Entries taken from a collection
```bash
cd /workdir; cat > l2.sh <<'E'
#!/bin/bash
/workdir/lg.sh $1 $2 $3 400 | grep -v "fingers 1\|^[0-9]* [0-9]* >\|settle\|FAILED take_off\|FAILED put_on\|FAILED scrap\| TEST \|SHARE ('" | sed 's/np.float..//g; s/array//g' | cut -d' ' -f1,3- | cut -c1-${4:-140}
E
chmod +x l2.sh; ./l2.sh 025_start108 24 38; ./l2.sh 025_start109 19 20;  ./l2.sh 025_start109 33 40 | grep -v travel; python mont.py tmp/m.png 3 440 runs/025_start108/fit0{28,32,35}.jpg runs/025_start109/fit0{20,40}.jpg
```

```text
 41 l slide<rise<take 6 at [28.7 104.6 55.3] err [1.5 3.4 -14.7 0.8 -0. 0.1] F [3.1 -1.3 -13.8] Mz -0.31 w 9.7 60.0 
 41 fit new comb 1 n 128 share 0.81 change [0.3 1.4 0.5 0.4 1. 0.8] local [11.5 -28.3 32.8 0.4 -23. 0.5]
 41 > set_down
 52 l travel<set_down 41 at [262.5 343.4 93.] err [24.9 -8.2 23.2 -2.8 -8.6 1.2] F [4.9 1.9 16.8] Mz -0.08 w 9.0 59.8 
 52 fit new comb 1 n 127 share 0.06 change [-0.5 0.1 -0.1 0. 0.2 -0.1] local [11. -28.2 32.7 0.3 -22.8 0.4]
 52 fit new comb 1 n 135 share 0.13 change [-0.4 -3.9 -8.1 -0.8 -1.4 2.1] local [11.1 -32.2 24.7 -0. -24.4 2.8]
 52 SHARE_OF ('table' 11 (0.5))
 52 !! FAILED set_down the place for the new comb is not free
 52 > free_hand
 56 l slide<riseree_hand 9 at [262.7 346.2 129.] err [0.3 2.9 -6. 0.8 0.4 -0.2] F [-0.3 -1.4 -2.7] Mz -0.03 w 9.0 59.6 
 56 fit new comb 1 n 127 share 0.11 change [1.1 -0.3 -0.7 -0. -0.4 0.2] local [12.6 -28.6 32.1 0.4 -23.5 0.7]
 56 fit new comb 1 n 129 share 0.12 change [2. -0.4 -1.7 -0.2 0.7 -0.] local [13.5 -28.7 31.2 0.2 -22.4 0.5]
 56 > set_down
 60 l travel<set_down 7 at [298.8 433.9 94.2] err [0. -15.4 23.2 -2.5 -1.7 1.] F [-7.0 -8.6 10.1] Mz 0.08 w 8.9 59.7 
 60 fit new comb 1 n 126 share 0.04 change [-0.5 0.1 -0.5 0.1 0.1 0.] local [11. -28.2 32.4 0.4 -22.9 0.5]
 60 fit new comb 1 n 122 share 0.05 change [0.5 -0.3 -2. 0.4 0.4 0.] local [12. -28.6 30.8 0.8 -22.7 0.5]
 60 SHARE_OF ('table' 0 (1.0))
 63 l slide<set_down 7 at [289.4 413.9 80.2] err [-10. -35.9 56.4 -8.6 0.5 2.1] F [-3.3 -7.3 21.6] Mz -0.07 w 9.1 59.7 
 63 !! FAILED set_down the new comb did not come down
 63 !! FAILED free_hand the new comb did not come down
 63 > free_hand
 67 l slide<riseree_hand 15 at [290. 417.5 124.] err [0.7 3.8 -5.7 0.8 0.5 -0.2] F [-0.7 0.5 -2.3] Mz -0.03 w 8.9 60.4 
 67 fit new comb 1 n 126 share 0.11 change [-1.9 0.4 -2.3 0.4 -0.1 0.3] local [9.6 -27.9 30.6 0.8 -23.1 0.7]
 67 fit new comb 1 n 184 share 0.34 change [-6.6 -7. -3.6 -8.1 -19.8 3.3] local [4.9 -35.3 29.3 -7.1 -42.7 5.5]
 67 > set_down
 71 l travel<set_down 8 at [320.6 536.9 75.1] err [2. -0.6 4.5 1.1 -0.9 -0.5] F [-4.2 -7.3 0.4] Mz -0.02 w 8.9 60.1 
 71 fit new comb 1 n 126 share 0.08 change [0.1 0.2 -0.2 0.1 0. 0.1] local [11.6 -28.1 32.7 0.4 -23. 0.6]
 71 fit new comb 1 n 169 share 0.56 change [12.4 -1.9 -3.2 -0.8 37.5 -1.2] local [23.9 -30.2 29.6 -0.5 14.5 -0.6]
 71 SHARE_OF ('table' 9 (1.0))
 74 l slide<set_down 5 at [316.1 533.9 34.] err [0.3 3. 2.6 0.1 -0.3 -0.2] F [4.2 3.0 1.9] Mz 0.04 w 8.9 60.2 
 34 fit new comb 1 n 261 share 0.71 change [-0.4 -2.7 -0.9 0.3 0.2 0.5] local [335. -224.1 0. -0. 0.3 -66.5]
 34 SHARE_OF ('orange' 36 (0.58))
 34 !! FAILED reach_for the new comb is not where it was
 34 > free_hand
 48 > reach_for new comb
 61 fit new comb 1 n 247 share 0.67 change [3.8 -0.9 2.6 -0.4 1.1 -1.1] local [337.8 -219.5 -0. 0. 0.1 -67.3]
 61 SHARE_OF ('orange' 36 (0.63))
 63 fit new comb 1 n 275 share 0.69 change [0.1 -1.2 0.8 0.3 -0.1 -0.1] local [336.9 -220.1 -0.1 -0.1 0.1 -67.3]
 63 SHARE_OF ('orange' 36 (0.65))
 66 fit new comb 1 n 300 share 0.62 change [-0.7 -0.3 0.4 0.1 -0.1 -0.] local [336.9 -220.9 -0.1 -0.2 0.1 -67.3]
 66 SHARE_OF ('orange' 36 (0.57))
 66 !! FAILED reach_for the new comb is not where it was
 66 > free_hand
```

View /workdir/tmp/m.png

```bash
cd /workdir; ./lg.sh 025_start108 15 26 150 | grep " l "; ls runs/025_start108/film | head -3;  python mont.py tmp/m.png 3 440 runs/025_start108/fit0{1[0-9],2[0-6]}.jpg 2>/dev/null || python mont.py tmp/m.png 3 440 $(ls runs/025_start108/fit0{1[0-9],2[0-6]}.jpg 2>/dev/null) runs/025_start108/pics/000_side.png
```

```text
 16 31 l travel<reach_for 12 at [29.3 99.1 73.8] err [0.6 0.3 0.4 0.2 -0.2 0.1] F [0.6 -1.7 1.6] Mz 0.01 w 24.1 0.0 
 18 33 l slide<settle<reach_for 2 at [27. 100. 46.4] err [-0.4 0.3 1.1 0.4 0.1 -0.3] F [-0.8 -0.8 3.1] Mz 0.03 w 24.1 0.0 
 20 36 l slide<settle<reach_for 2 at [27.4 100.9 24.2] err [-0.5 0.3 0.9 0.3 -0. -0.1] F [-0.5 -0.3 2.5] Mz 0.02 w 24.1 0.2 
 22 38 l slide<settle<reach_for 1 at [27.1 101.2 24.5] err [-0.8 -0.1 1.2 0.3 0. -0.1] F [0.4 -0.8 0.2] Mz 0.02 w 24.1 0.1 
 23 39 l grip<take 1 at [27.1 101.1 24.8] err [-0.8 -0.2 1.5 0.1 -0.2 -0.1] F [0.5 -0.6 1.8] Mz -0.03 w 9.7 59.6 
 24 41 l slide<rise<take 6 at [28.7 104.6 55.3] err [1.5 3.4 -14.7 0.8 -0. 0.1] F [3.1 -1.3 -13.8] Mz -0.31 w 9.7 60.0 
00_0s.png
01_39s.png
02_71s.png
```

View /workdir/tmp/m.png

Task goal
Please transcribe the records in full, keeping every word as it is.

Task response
```bash
cd /workdir; cat > l2.sh <<'E'
#!/bin/bash
/workdir/lg.sh $1 $2 $3 400 | grep -v "fingers 1\|^[0-9]* [0-9]* >\|settle\|FAILED take_off\|FAILED put_on\|FAILED scrap\| TEST \|SHARE ('" | sed 's/np.float..//g; s/array//g' | cut -d' ' -f1,3- | cut -c1-${4:-140}
E
chmod +x l2.sh; ./l2.sh 025_start108 24 38; ./l2.sh 025_start109 19 20;  ./l2.sh 025_start109 33 40 | grep -v travel; python mont.py tmp/m.png 3 440 runs/025_start108/fit0{28,32,35}.jpg runs/025_start109/fit0{20,40}.jpg
```

```text
 41 l slide<rise<take 6 at [28.7 104.6 55.3] err [1.5 3.4 -14.7 0.8 -0. 0.1] F [3.1 -1.3 -13.8] Mz -0.31 w 9.7 60.0 
 41 fit new comb 1 n 128 share 0.81 change [0.3 1.4 0.5 0.4 1. 0.8] local [11.5 -28.3 32.8 0.4 -23. 0.5]
 41 > set_down
 52 l travel<set_down 41 at [262.5 343.4 93.] err [24.9 -8.2 23.2 -2.8 -8.6 1.2] F [4.9 1.9 16.8] Mz -0.08 w 9.0 59.8 
 52 fit new comb 1 n 127 share 0.06 change [-0.5 0.1 -0.1 0. 0.2 -0.1] local [11. -28.2 32.7 0.3 -22.8 0.4]
 52 fit new comb 1 n 135 share 0.13 change [-0.4 -3.9 -8.1 -0.8 -1.4 2.1] local [11.1 -32.2 24.7 -0. -24.4 2.8]
 52 SHARE_OF ('table' 11 (0.5))
 52 !! FAILED set_down the place for the new comb is not free
 52 > free_hand
 56 l slide<riseree_hand 9 at [262.7 346.2 129.] err [0.3 2.9 -6. 0.8 0.4 -0.2] F [-0.3 -1.4 -2.7] Mz -0.03 w 9.0 59.6 
 56 fit new comb 1 n 127 share 0.11 change [1.1 -0.3 -0.7 -0. -0.4 0.2] local [12.6 -28.6 32.1 0.4 -23.5 0.7]
 56 fit new comb 1 n 129 share 0.12 change [2. -0.4 -1.7 -0.2 0.7 -0.] local [13.5 -28.7 31.2 0.2 -22.4 0.5]
 56 > set_down
 60 l travel<set_down 7 at [298.8 433.9 94.2] err [0. -15.4 23.2 -2.5 -1.7 1.] F [-7.0 -8.6 10.1] Mz 0.08 w 8.9 59.7 
 60 fit new comb 1 n 126 share 0.04 change [-0.5 0.1 -0.5 0.1 0.1 0.] local [11. -28.2 32.4 0.4 -22.9 0.5]
 60 fit new comb 1 n 122 share 0.05 change [0.5 -0.3 -2. 0.4 0.4 0.] local [12. -28.6 30.8 0.8 -22.7 0.5]
 60 SHARE_OF ('table' 0 (1.0))
 63 l slide<set_down 7 at [289.4 413.9 80.2] err [-10. -35.9 56.4 -8.6 0.5 2.1] F [-3.3 -7.3 21.6] Mz -0.07 w 9.1 59.7 
 63 !! FAILED set_down the new comb did not come down
 63 !! FAILED free_hand the new comb did not come down
 63 > free_hand
 67 l slide<riseree_hand 15 at [290. 417.5 124.] err [0.7 3.8 -5.7 0.8 0.5 -0.2] F [-0.7 0.5 -2.3] Mz -0.03 w 8.9 60.4 
 67 fit new comb 1 n 126 share 0.11 change [-1.9 0.4 -2.3 0.4 -0.1 0.3] local [9.6 -27.9 30.6 0.8 -23.1 0.7]
 67 fit new comb 1 n 184 share 0.34 change [-6.6 -7. -3.6 -8.1 -19.8 3.3] local [4.9 -35.3 29.3 -7.1 -42.7 5.5]
 67 > set_down
 71 l travel<set_down 8 at [320.6 536.9 75.1] err [2. -0.6 4.5 1.1 -0.9 -0.5] F [-4.2 -7.3 0.4] Mz -0.02 w 8.9 60.1 
 71 fit new comb 1 n 126 share 0.08 change [0.1 0.2 -0.2 0.1 0. 0.1] local [11.6 -28.1 32.7 0.4 -23. 0.6]
 71 fit new comb 1 n 169 share 0.56 change [12.4 -1.9 -3.2 -0.8 37.5 -1.2] local [23.9 -30.2 29.6 -0.5 14.5 -0.6]
 71 SHARE_OF ('table' 9 (1.0))
 74 l slide<set_down 5 at [316.1 533.9 34.] err [0.3 3. 2.6 0.1 -0.3 -0.2] F [4.2 3.0 1.9] Mz 0.04 w 8.9 60.2 
 34 fit new comb 1 n 261 share 0.71 change [-0.4 -2.7 -0.9 0.3 0.2 0.5] local [335. -224.1 0. -0. 0.3 -66.5]
 34 SHARE_OF ('orange' 36 (0.58))
 34 !! FAILED reach_for the new comb is not where it was
 34 > free_hand
 48 > reach_for new comb
 61 fit new comb 1 n 247 share 0.67 change [3.8 -0.9 2.6 -0.4 1.1 -1.1] local [337.8 -219.5 -0. 0. 0.1 -67.3]
 61 SHARE_OF ('orange' 36 (0.63))
 63 fit new comb 1 n 275 share 0.69 change [0.1 -1.2 0.8 0.3 -0.1 -0.1] local [336.9 -220.1 -0.1 -0.1 0.1 -67.3]
 63 SHARE_OF ('orange' 36 (0.65))
 66 fit new comb 1 n 300 share 0.62 change [-0.7 -0.3 0.4 0.1 -0.1 -0.] local [336.9 -220.9 -0.1 -0.2 0.1 -67.3]
 66 SHARE_OF ('orange' 36 (0.57))
 66 !! FAILED reach_for the new comb is not where it was
 66 > free_hand
```

View /workdir/tmp/m.png

```bash
cd /workdir; ./lg.sh 025_start108 15 26 150 | grep " l "; ls runs/025_start108/film | head -3;  python mont.py tmp/m.png 3 440 runs/025_start108/fit0{1[0-9],2[0-6]}.jpg 2>/dev/null || python mont.py tmp/m.png 3 440 $(ls runs/025_start108/fit0{1[0-9],2[0-6]}.jpg 2>/dev/null) runs/025_start108/pics/000_side.png
```

```text
 16 31 l travel<reach_for 12 at [29.3 99.1 73.8] err [0.6 0.3 0.4 0.2 -0.2 0.1] F [0.6 -1.7 1.6] Mz 0.01 w 24.1 0.0 
 18 33 l slide<settle<reach_for 2 at [27. 100. 46.4] err [-0.4 0.3 1.1 0.4 0.1 -0.3] F [-0.8 -0.8 3.1] Mz 0.03 w 24.1 0.0 
 20 36 l slide<settle<reach_for 2 at [27.4 100.9 24.2] err [-0.5 0.3 0.9 0.3 -0. -0.1] F [-0.5 -0.3 2.5] Mz 0.02 w 24.1 0.2 
 22 38 l slide<settle<reach_for 1 at [27.1 101.2 24.5] err [-0.8 -0.1 1.2 0.3 0. -0.1] F [0.4 -0.8 0.2] Mz 0.02 w 24.1 0.1 
 23 39 l grip<take 1 at [27.1 101.1 24.8] err [-0.8 -0.2 1.5 0.1 -0.2 -0.1] F [0.5 -0.6 1.8] Mz -0.03 w 9.7 59.6 
 24 41 l slide<rise<take 6 at [28.7 104.6 55.3] err [1.5 3.4 -14.7 0.8 -0. 0.1] F [3.1 -1.3 -13.8] Mz -0.31 w 9.7 60.0 
00_0s.png
01_39s.png
02_71s.png
```

View /workdir/tmp/m.png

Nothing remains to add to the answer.